That burning feeling in your chest after you eat a heavy meal could be heartburn. Or it could be worry over the drugs you’ve taken to treat that heartburn. Among the top medical stories of 2019 was the discovery of contaminants in common medicines, and ranitidine—best known as Zantac—took up a large share of those headlines. A cancer-causing substance known as NDMA has been repeatedly found in one of the most popular antacid drugs in the United States.

 

The scary news continues in 2020. On Wednesday, the Food and Drug Administration announced voluntary recalls of prescription forms of ranitidine by two generic drug companies, Appco Pharma and Northwind Pharmaceuticals, bringing the total number of ranitidine recalls to 14 in the past five months. The agency also reported that Mylan Pharmaceuticals recalled three lots of Nizatidine (Axid), a similar drug, again because of NDMA.

 

This week’s recalls are a new cause for alarm for the 15 million Americans who take ranitidine at prescription levels, and the millions more who regularly take lower-dose, over-the-counter versions. More than 60 million Americans experience heartburn at least once a month. Zantac was once the best-selling drug in the world.

 

Bianca Ryan, the season 1 winner of America’s Got Talent, took to Twitter after the voluntary recalls this fall: “I'm literally hyperventilating, like, I've been taking Zantac every single day for the last 10 years for my GERD,” she wrote, referring to gastroesophageal reflux disease, a frequent or more serious form of heartburn, which occurs when acid from the stomach flows up into the esophaagus “So—what do I use now?! And they found what in it?!”

 

For people worried about past use of Zantac and cancer risk, here’s some back story and a bit of perspective.

 

Last year, Adam Clark-Joseph, cofounder of the mail order pharmacy Valisure, ordered ranitidine syrup, prescribed to treat reflux in his infant daughter. The pharmacy distinguishes itself by testing every batch of drugs it sells for impurities; earlier, it had found a potential carcinogen in valsartan, a blood pressure medicine. When the ranitidine tested positive for NDMA, Valisure tested other formulations from other manufacturers. “Every batch of every bottle of every manufacturer showed the same results, tremendously high formation of NDMA,” says CEO David Light.

 

Light says the findings point to an instability with the drug that, in the right conditions, could produce NDMA—for example, if heated. (Valisure heated its ranitidine to 130 degrees Celsius, or 266 degrees F. A car on a hot summer day could reach 140 F.) Valisure reported the results to the FDA, which took exception to the testing methods, saying that its testing at lower temperatures had resulted in much smaller amounts of NDMA. Still, the agency responded to the larger issue, announcing nine voluntary recalls on September 13 with the explanation that “early, limited testing has found unacceptable levels of NDMA” impurities in samples of ranitidine. Even as it argued that a “third-party laboratory” used a method “not suitable for testing ranitidine,” it said it would update its own investigations (without adding heat).

 

Light stands by Valisure’s testing methods. “We used those conditions to underscore the point that it’s fundamentally unstable,” he says.

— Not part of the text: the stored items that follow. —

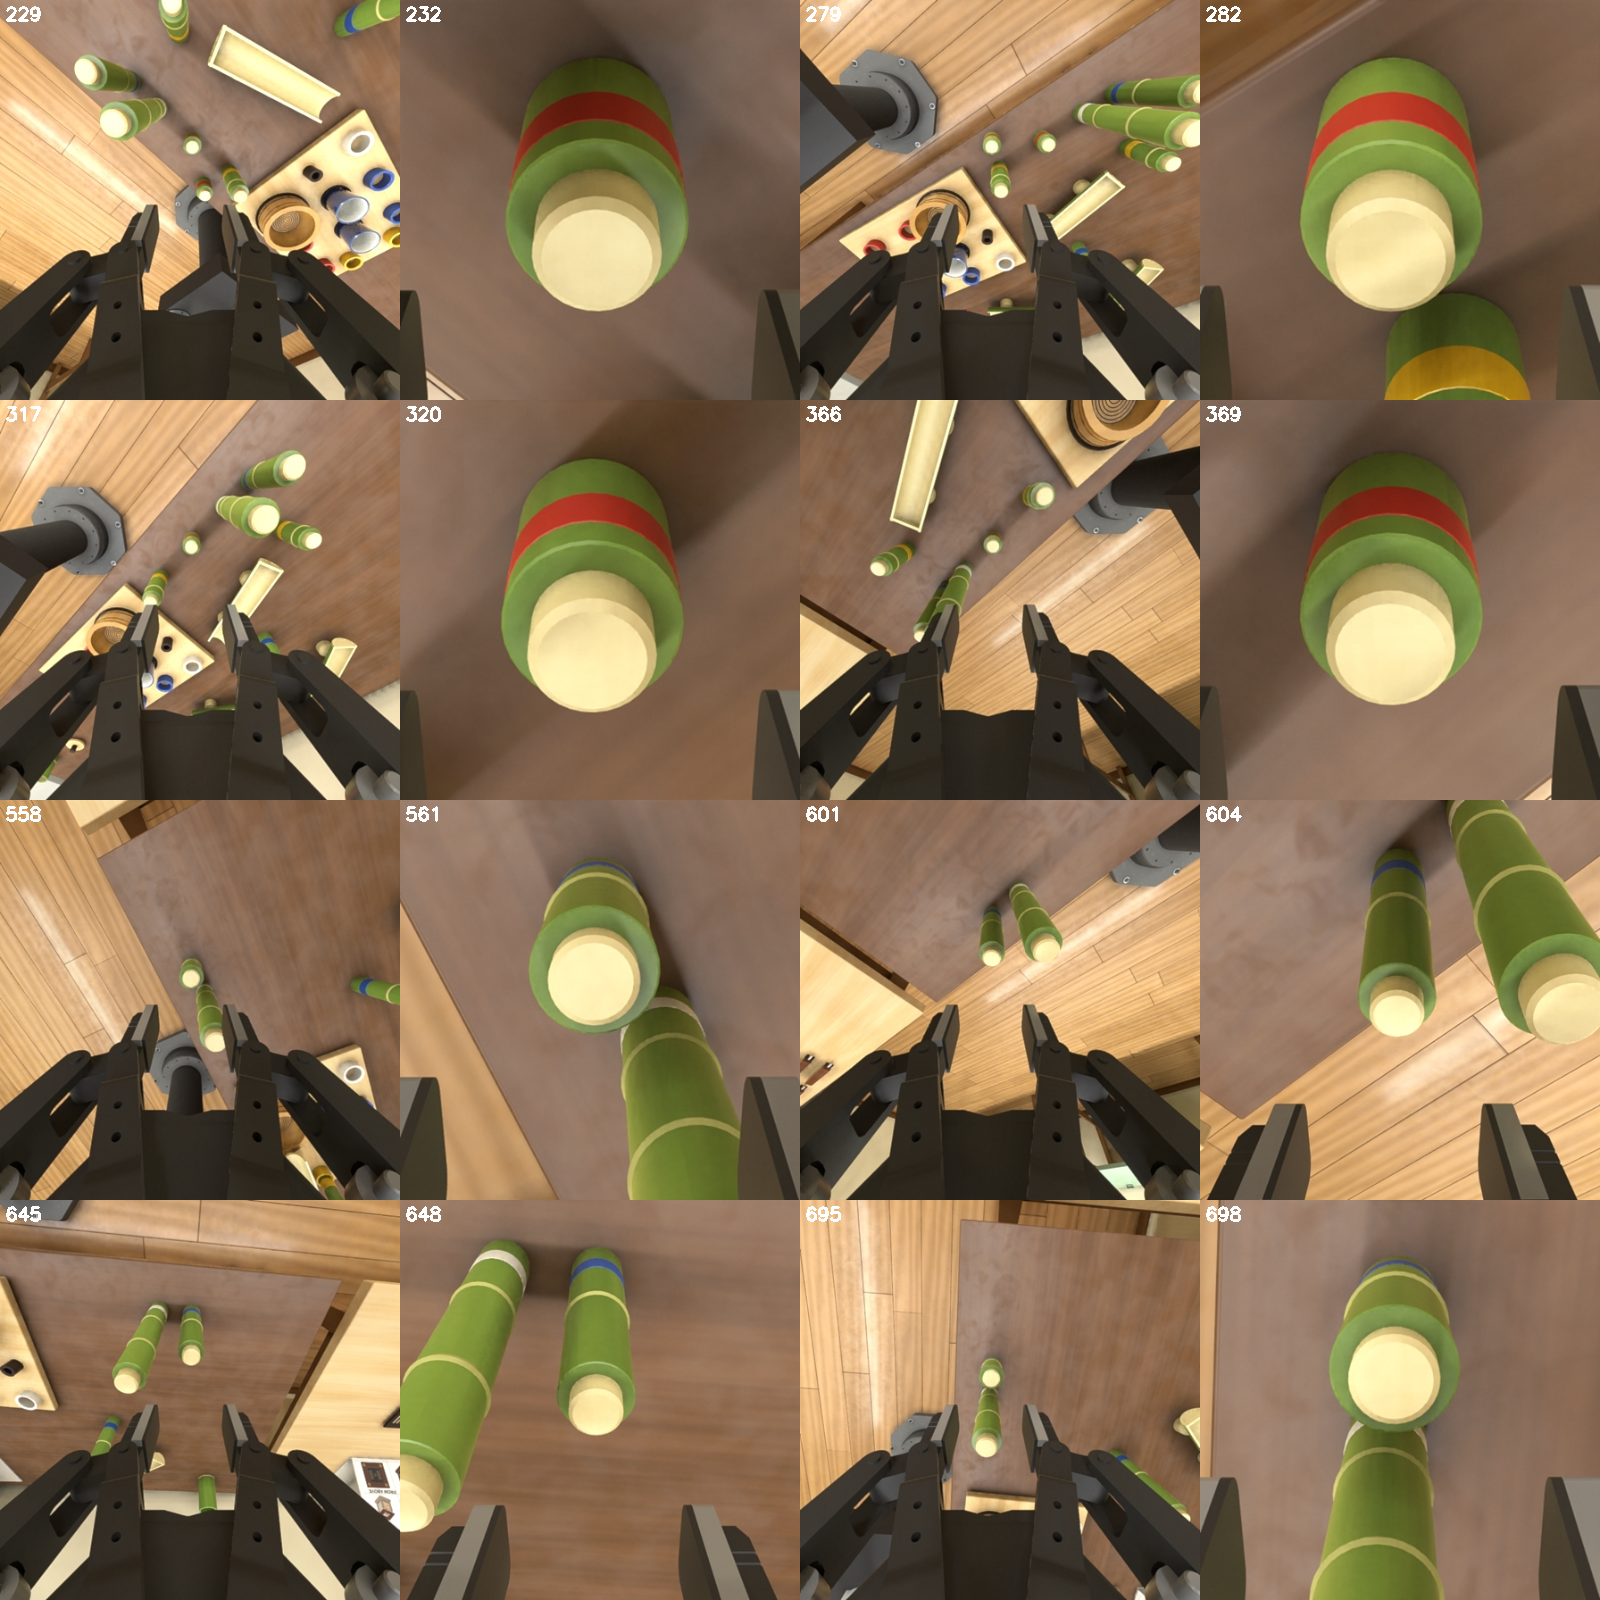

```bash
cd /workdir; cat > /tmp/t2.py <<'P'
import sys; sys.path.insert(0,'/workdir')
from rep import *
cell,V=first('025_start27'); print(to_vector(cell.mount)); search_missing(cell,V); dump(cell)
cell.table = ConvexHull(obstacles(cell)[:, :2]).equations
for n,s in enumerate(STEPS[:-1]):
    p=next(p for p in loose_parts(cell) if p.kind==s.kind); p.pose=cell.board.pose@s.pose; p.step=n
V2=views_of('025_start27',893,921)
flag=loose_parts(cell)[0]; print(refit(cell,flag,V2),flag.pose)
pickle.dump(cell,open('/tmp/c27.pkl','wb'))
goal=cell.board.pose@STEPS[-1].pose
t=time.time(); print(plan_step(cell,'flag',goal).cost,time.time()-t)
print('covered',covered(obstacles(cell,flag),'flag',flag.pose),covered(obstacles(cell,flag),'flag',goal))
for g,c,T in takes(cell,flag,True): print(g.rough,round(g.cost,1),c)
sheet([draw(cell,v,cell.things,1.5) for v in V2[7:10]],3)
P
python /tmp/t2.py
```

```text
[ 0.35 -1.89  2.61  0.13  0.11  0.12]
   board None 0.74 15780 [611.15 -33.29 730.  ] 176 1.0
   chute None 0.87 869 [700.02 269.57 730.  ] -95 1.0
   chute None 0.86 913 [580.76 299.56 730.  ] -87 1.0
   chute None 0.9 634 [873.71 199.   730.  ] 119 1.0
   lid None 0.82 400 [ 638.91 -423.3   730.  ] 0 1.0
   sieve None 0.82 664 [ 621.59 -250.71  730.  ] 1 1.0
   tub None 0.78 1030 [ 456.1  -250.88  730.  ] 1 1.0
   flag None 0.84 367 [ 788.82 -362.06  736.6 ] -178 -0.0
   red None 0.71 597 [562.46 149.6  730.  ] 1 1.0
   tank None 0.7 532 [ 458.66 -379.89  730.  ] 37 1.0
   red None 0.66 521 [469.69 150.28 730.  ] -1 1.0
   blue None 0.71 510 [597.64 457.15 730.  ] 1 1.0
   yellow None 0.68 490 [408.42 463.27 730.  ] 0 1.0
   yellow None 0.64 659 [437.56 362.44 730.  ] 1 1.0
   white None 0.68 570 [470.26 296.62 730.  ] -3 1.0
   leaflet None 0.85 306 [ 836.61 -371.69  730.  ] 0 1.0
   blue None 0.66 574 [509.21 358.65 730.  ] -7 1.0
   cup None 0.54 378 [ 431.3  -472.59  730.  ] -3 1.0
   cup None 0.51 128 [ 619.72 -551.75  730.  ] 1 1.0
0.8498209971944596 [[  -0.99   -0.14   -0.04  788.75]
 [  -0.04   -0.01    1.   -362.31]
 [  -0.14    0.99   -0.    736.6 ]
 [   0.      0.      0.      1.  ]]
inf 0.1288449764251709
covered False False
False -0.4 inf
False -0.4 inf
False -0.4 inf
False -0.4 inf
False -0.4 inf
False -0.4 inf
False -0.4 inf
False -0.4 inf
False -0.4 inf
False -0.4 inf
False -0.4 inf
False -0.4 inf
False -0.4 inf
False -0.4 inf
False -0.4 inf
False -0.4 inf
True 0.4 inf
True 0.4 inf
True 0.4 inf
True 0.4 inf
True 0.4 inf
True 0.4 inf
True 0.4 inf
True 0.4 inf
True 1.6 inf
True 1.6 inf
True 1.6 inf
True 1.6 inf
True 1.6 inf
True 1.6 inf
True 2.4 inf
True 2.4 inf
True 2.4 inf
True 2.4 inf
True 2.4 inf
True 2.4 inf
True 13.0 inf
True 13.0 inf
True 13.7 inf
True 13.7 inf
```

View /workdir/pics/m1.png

Valisure also conducted tests with simulated gastric fluid (at body temperature, 37 degrees Celsius) and added sodium nitrite, simulating a diet with high levels of the common preservative found in processed meats, and found high levels of NDMA. The nitrite is an important component (the N) in the creation of NDMA. (Some vegetables, smoked fish, and dairy products also contain nitrates and nitrites.)

 

The FDA’s own tests with simulated gastric fluid didn’t show formation of NDMA—but they didn’t add sodium nitrite. “There is also some evidence that there may be a link between the presence of nitrites and the formation of NDMA in the body if ranitidine or nizatidine is also present,” the FDA acknowledged on December 4. “Because of this, consumers who wish to continue taking these drugs should consider limiting their intake of nitrite-containing foods, such as processed meats and preservatives like sodium nitrite.” At the same time, the FDA asked manufacturers to expand their testing and check every lot of ranitidine and nizatidine for NDMA and withhold lots with detected levels above what the agency considers acceptable for daily use.

 

So what’s the upshot? Many countries, including Canada, Switzerland, and Germany, pulled ranitidine from stores. In the US, the decision to halt all sales of ranitidine fell to individual companies, and major drug chains such as CVS, Walgreens, and Walmart yanked the over-the-counter versions. The FDA advises people to consult with their doctors about switching medications.

 

The Zantac cancer scare didn’t just hit home for people with heartburn. On breast cancer forums, patients wondered whether they had been harmed by Zantac—and whether they should stop taking it. In a blog post, Breastcancer.org shared the news with its 200,000 members along with some reassurance that the FDA said the levels detected would be “unlikely” to increase the risk of developing cancer.

 

Breast cancer patients and survivors latched onto other words in the FDA’s advisory. “I've been taking ranitidine twice a day for more than five years. So it was no comfort to read on Sept 13th that the FDA warned about the Probable Carcinogen in Zantac,” said one posting. “The operative word, for me, is PROBABLE!”

 

Already, several lawsuits have been filed asserting that Zantac caused cases of cancer. Valisure has submitted a Citizen Petition to the FDA, asking the agency to request recalls of all ranitidine and suspend sales in the United States.

 

The FDA says the NDMA levels they found in ranitidine were comparable to what people might be exposed to from eating smoked or grilled meat. But somehow, that just highlights the added dangers of foods Americans love—foods that often cause heartburn.

 

Of the antacid medications, only ranitidine and nizatidine, a similar antacid medication, have been recalled over NDMA. Experts point out that many other choices are available, including proton pump inhibitors such as Nexium, Prilosec, or Prevacid. More research needs to be done to answer important questions about the two antacid medications, says Caleb Alexander, a pharmaco-epidemiologist who is codirector of the Johns Hopkins Center for Drug Safety and Effectiveness. But the chance that any individual will get cancer from taking the heartburn drugs is low, he says. “Even if it raises one’s risk, these are still rare outcomes that we’re talking about,” he says.

 

Stephen Freedland, a urologist and expert in cancer prevention at Cedars-Sinai Medical Center in Los Angeles, had gotten into the habit of taking ranitidine if he had heartburn after a long day working in the operating room. He figures he took the antacid about once a week for the past year. So the news of NDMA came with a personal twist. “It’s important to keep things in perspective,” he says. “The goal is everything in moderation, not to get too anxious because anxiety has negative health consequences.”

 

Freedland has stopped taking ranitidine. Even better, he lost 12 pounds over the past several months and no longer has the bouts of heartburn. He is studying the impact of a low-carb diet on cancer prevention and allows himself an occasional grilled steak. After all, life is all about balancing benefits and risks.

 

 

Source: The FDA Announces Two More Antacid Recalls Due to Cancer Risk (Wired)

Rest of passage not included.